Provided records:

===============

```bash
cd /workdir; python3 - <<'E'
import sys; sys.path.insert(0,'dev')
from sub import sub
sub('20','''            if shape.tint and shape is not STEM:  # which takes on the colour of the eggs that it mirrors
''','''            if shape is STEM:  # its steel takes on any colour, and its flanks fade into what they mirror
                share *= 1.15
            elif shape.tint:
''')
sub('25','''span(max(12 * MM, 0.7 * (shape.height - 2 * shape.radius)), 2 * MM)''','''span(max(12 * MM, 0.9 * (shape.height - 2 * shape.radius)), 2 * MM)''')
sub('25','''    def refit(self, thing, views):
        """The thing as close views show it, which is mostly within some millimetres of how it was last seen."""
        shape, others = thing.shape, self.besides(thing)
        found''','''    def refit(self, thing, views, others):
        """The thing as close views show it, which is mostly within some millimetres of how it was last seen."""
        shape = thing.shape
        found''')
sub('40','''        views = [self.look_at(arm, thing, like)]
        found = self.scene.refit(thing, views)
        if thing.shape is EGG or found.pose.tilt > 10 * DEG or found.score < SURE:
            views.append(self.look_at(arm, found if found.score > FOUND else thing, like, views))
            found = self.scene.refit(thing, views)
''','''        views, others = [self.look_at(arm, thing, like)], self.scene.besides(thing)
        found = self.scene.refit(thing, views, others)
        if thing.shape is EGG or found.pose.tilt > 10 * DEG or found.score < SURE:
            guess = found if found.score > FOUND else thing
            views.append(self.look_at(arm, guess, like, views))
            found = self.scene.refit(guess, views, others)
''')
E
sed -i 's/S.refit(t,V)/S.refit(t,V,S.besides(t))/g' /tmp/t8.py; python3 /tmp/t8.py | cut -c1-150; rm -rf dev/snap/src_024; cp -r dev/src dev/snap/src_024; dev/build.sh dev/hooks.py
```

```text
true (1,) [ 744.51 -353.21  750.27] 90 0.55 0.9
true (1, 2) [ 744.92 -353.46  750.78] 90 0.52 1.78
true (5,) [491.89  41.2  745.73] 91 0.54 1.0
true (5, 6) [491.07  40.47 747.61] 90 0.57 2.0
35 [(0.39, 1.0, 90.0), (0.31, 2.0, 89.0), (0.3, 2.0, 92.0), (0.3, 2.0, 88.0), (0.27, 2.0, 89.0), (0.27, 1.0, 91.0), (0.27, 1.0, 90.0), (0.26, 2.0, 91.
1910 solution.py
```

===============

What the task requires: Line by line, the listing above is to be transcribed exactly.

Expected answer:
```bash
cd /workdir; python3 - <<'E'
import sys; sys.path.insert(0,'dev')
from sub import sub
sub('20','''            if shape.tint and shape is not STEM:  # which takes on the colour of the eggs that it mirrors
''','''            if shape is STEM:  # its steel takes on any colour, and its flanks fade into what they mirror
                share *= 1.15
            elif shape.tint:
''')
sub('25','''span(max(12 * MM, 0.7 * (shape.height - 2 * shape.radius)), 2 * MM)''','''span(max(12 * MM, 0.9 * (shape.height - 2 * shape.radius)), 2 * MM)''')
sub('25','''    def refit(self, thing, views):
        """The thing as close views show it, which is mostly within some millimetres of how it was last seen."""
        shape, others = thing.shape, self.besides(thing)
        found''','''    def refit(self, thing, views, others):
        """The thing as close views show it, which is mostly within some millimetres of how it was last seen."""
        shape = thing.shape
        found''')
sub('40','''        views = [self.look_at(arm, thing, like)]
        found = self.scene.refit(thing, views)
        if thing.shape is EGG or found.pose.tilt > 10 * DEG or found.score < SURE:
            views.append(self.look_at(arm, found if found.score > FOUND else thing, like, views))
            found = self.scene.refit(thing, views)
''','''        views, others = [self.look_at(arm, thing, like)], self.scene.besides(thing)
        found = self.scene.refit(thing, views, others)
        if thing.shape is EGG or found.pose.tilt > 10 * DEG or found.score < SURE:
            guess = found if found.score > FOUND else thing
            views.append(self.look_at(arm, guess, like, views))
            found = self.scene.refit(guess, views, others)
''')
E
sed -i 's/S.refit(t,V)/S.refit(t,V,S.besides(t))/g' /tmp/t8.py; python3 /tmp/t8.py | cut -c1-150; rm -rf dev/snap/src_024; cp -r dev/src dev/snap/src_024; dev/build.sh dev/hooks.py
```

```text
true (1,) [ 744.51 -353.21  750.27] 90 0.55 0.9
true (1, 2) [ 744.92 -353.46  750.78] 90 0.52 1.78
true (5,) [491.89  41.2  745.73] 91 0.54 1.0
true (5, 6) [491.07  40.47 747.61] 90 0.57 2.0
35 [(0.39, 1.0, 90.0), (0.31, 2.0, 89.0), (0.3, 2.0, 92.0), (0.3, 2.0, 88.0), (0.27, 2.0, 89.0), (0.27, 1.0, 91.0), (0.27, 1.0, 90.0), (0.26, 2.0, 91.
1910 solution.py
```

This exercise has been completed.